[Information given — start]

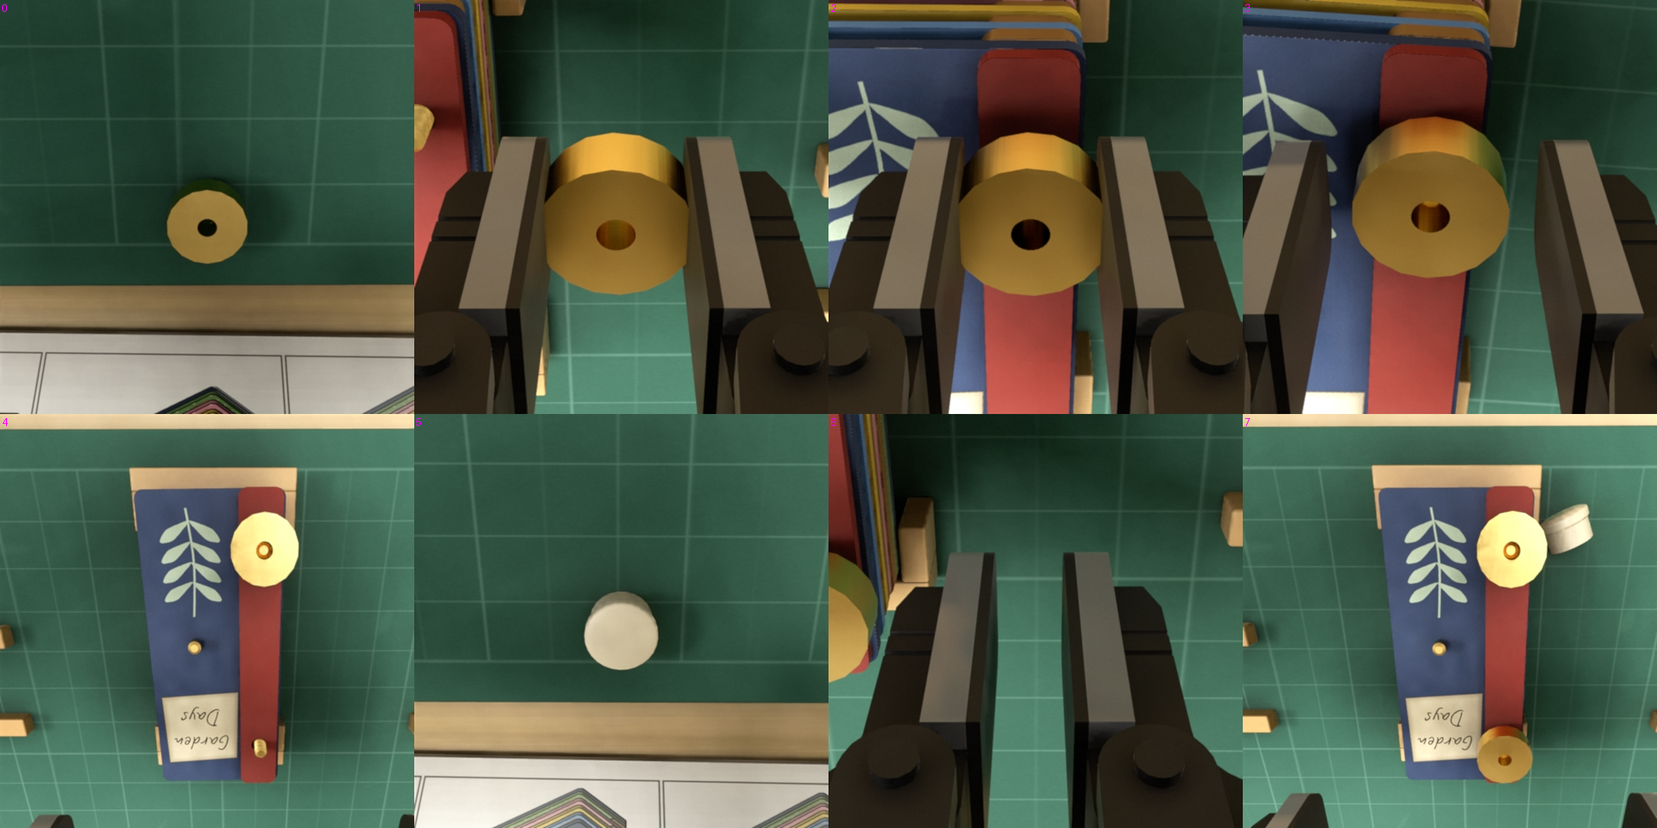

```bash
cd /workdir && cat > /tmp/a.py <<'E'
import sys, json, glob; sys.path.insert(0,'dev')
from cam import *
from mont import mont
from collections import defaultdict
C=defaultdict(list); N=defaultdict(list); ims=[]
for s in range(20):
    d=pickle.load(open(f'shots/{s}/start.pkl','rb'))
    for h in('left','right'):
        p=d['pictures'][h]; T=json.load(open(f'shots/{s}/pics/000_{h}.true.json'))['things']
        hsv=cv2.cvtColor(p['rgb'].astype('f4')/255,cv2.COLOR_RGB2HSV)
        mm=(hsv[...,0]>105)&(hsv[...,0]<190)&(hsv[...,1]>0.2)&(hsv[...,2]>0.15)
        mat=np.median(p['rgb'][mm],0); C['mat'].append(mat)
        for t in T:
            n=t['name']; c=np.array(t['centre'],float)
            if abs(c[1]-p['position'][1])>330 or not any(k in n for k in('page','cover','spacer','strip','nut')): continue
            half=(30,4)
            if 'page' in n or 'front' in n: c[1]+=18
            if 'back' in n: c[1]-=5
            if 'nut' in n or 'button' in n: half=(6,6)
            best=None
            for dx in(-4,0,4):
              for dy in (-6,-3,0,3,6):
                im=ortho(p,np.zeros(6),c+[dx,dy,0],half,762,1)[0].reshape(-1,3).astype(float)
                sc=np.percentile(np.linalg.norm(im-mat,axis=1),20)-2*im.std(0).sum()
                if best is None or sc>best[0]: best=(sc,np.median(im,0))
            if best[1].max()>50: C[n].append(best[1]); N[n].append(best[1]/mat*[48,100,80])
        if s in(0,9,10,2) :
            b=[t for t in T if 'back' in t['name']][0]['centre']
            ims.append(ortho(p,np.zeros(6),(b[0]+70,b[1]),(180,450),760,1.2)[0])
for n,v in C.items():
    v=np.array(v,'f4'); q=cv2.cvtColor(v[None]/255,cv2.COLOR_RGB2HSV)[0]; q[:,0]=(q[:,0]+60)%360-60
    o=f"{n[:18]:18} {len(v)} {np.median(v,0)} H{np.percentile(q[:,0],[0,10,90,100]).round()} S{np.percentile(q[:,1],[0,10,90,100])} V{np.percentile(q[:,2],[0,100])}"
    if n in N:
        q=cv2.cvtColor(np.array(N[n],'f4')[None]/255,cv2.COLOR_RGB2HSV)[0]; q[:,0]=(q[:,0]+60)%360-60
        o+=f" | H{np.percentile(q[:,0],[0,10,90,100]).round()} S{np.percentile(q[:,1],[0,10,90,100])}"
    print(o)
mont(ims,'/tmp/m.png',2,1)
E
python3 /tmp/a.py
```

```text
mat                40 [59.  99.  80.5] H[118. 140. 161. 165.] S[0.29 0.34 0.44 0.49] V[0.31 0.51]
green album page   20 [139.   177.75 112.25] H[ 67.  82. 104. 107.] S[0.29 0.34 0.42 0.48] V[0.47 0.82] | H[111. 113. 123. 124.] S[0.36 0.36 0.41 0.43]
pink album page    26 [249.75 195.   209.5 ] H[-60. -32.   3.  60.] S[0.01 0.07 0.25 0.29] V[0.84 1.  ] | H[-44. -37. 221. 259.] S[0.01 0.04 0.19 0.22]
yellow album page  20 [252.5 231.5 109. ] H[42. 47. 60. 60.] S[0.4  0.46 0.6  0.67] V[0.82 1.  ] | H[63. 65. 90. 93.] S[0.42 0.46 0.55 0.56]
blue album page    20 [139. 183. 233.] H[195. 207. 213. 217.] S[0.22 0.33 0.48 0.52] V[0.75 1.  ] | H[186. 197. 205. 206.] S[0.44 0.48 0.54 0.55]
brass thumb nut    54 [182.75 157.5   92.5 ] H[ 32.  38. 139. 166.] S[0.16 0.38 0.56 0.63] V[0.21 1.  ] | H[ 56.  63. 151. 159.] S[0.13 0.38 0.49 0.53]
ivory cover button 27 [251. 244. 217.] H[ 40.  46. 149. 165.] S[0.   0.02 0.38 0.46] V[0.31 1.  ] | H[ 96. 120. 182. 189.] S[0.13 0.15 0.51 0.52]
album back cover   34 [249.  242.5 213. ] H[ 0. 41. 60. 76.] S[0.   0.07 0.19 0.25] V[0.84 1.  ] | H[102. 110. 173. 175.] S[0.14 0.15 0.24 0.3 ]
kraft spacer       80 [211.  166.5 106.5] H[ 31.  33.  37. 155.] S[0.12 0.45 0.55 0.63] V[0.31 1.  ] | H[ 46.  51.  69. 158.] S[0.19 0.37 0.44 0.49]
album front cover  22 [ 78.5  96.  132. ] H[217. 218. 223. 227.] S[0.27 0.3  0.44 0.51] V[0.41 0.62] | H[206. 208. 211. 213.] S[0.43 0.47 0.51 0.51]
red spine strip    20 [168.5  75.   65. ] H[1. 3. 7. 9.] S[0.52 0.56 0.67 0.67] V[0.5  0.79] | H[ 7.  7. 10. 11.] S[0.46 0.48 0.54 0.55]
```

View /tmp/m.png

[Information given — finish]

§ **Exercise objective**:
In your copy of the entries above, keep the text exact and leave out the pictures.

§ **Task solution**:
```bash
cd /workdir && cat > /tmp/a.py <<'E'
import sys, json, glob; sys.path.insert(0,'dev')
from cam import *
from mont import mont
from collections import defaultdict
C=defaultdict(list); N=defaultdict(list); ims=[]
for s in range(20):
    d=pickle.load(open(f'shots/{s}/start.pkl','rb'))
    for h in('left','right'):
        p=d['pictures'][h]; T=json.load(open(f'shots/{s}/pics/000_{h}.true.json'))['things']
        hsv=cv2.cvtColor(p['rgb'].astype('f4')/255,cv2.COLOR_RGB2HSV)
        mm=(hsv[...,0]>105)&(hsv[...,0]<190)&(hsv[...,1]>0.2)&(hsv[...,2]>0.15)
        mat=np.median(p['rgb'][mm],0); C['mat'].append(mat)
        for t in T:
            n=t['name']; c=np.array(t['centre'],float)
            if abs(c[1]-p['position'][1])>330 or not any(k in n for k in('page','cover','spacer','strip','nut')): continue
            half=(30,4)
            if 'page' in n or 'front' in n: c[1]+=18
            if 'back' in n: c[1]-=5
            if 'nut' in n or 'button' in n: half=(6,6)
            best=None
            for dx in(-4,0,4):
              for dy in (-6,-3,0,3,6):
                im=ortho(p,np.zeros(6),c+[dx,dy,0],half,762,1)[0].reshape(-1,3).astype(float)
                sc=np.percentile(np.linalg.norm(im-mat,axis=1),20)-2*im.std(0).sum()
                if best is None or sc>best[0]: best=(sc,np.median(im,0))
            if best[1].max()>50: C[n].append(best[1]); N[n].append(best[1]/mat*[48,100,80])
        if s in(0,9,10,2) :
            b=[t for t in T if 'back' in t['name']][0]['centre']
            ims.append(ortho(p,np.zeros(6),(b[0]+70,b[1]),(180,450),760,1.2)[0])
for n,v in C.items():
    v=np.array(v,'f4'); q=cv2.cvtColor(v[None]/255,cv2.COLOR_RGB2HSV)[0]; q[:,0]=(q[:,0]+60)%360-60
    o=f"{n[:18]:18} {len(v)} {np.median(v,0)} H{np.percentile(q[:,0],[0,10,90,100]).round()} S{np.percentile(q[:,1],[0,10,90,100])} V{np.percentile(q[:,2],[0,100])}"
    if n in N:
        q=cv2.cvtColor(np.array(N[n],'f4')[None]/255,cv2.COLOR_RGB2HSV)[0]; q[:,0]=(q[:,0]+60)%360-60
        o+=f" | H{np.percentile(q[:,0],[0,10,90,100]).round()} S{np.percentile(q[:,1],[0,10,90,100])}"
    print(o)
mont(ims,'/tmp/m.png',2,1)
E
python3 /tmp/a.py
```

```text
mat                40 [59.  99.  80.5] H[118. 140. 161. 165.] S[0.29 0.34 0.44 0.49] V[0.31 0.51]
green album page   20 [139.   177.75 112.25] H[ 67.  82. 104. 107.] S[0.29 0.34 0.42 0.48] V[0.47 0.82] | H[111. 113. 123. 124.] S[0.36 0.36 0.41 0.43]
pink album page    26 [249.75 195.   209.5 ] H[-60. -32.   3.  60.] S[0.01 0.07 0.25 0.29] V[0.84 1.  ] | H[-44. -37. 221. 259.] S[0.01 0.04 0.19 0.22]
yellow album page  20 [252.5 231.5 109. ] H[42. 47. 60. 60.] S[0.4  0.46 0.6  0.67] V[0.82 1.  ] | H[63. 65. 90. 93.] S[0.42 0.46 0.55 0.56]
blue album page    20 [139. 183. 233.] H[195. 207. 213. 217.] S[0.22 0.33 0.48 0.52] V[0.75 1.  ] | H[186. 197. 205. 206.] S[0.44 0.48 0.54 0.55]
brass thumb nut    54 [182.75 157.5   92.5 ] H[ 32.  38. 139. 166.] S[0.16 0.38 0.56 0.63] V[0.21 1.  ] | H[ 56.  63. 151. 159.] S[0.13 0.38 0.49 0.53]
ivory cover button 27 [251. 244. 217.] H[ 40.  46. 149. 165.] S[0.   0.02 0.38 0.46] V[0.31 1.  ] | H[ 96. 120. 182. 189.] S[0.13 0.15 0.51 0.52]
album back cover   34 [249.  242.5 213. ] H[ 0. 41. 60. 76.] S[0.   0.07 0.19 0.25] V[0.84 1.  ] | H[102. 110. 173. 175.] S[0.14 0.15 0.24 0.3 ]
kraft spacer       80 [211.  166.5 106.5] H[ 31.  33.  37. 155.] S[0.12 0.45 0.55 0.63] V[0.31 1.  ] | H[ 46.  51.  69. 158.] S[0.19 0.37 0.44 0.49]
album front cover  22 [ 78.5  96.  132. ] H[217. 218. 223. 227.] S[0.27 0.3  0.44 0.51] V[0.41 0.62] | H[206. 208. 211. 213.] S[0.43 0.47 0.51 0.51]
red spine strip    20 [168.5  75.   65. ] H[1. 3. 7. 9.] S[0.52 0.56 0.67 0.67] V[0.5  0.79] | H[ 7.  7. 10. 11.] S[0.46 0.48 0.54 0.55]
```

View /tmp/m.png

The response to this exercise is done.